By Ed Frankl

Inflation fell significantly more than expected in the eurozone in November, closing in on the European Central Bank’s target, dragged down by lower energy prices.

The bloc’s consumer price index–a measure of the cost of goods and services–rose 2.4% on year, slowing from 2.9% the previous month, according to preliminary data published by the European Union’s statistics agency Eurostat on Thursday.

Economists polled by The Wall Street Journal had expected prices to rise on year by more, to 2.8% on year. On month, consumer prices fell 0.5%, Eurostat said.

That means the headline rate is cooling toward the ECB’s 2% inflation target, and all but confirms that the central bank’s recent unprecedented hiking cycle is over. The ECB’s key deposit rate has jumped from minus 0.5% in June 2022 to 4.0% in September this year.

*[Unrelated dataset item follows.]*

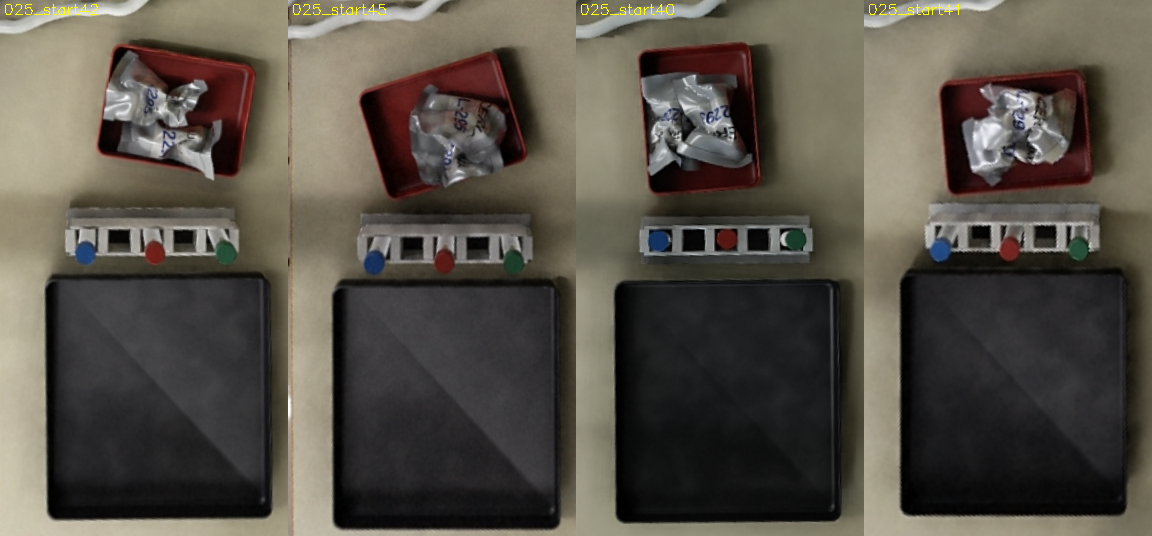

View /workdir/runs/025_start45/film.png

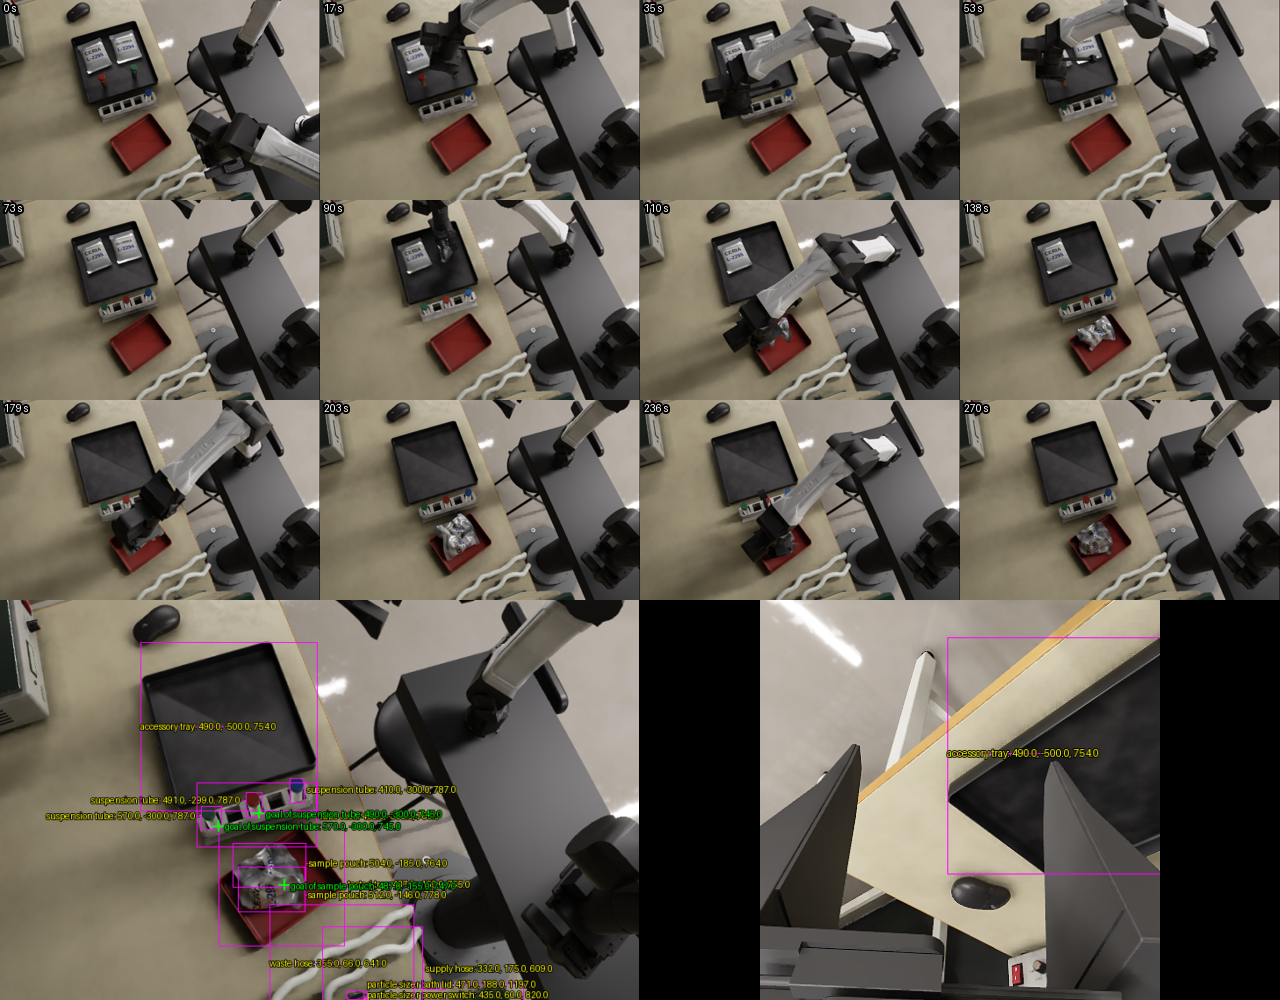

Core inflation, which removes volatile energy, food, alcohol and tobacco prices–and is watched closely by ECB policymakers as a reflection of underlying inflationary trends–dipped to 3.6% from 4.2%.

Overall inflation, was dragged down by energy prices, which were 11.5% lower on year in November, more than the 11.2% fall recorded in October. It comes as oil prices have fallen on the international market, despite geopolitical concerns over conflicts in the Middle East and Ukraine.

Food prices in the eurozone, meanwhile, eased to 6.9% in November from 7.4% in October, while services inflation ticked down to 4.0% from 4.6% in the prior month.

Among the bloc’s largest economies, annual inflation fell in Germany to 2.3%, in France to 3.8%, in Italy to 0.7% and in Spain to 3.2%, according to EU-harmonized data.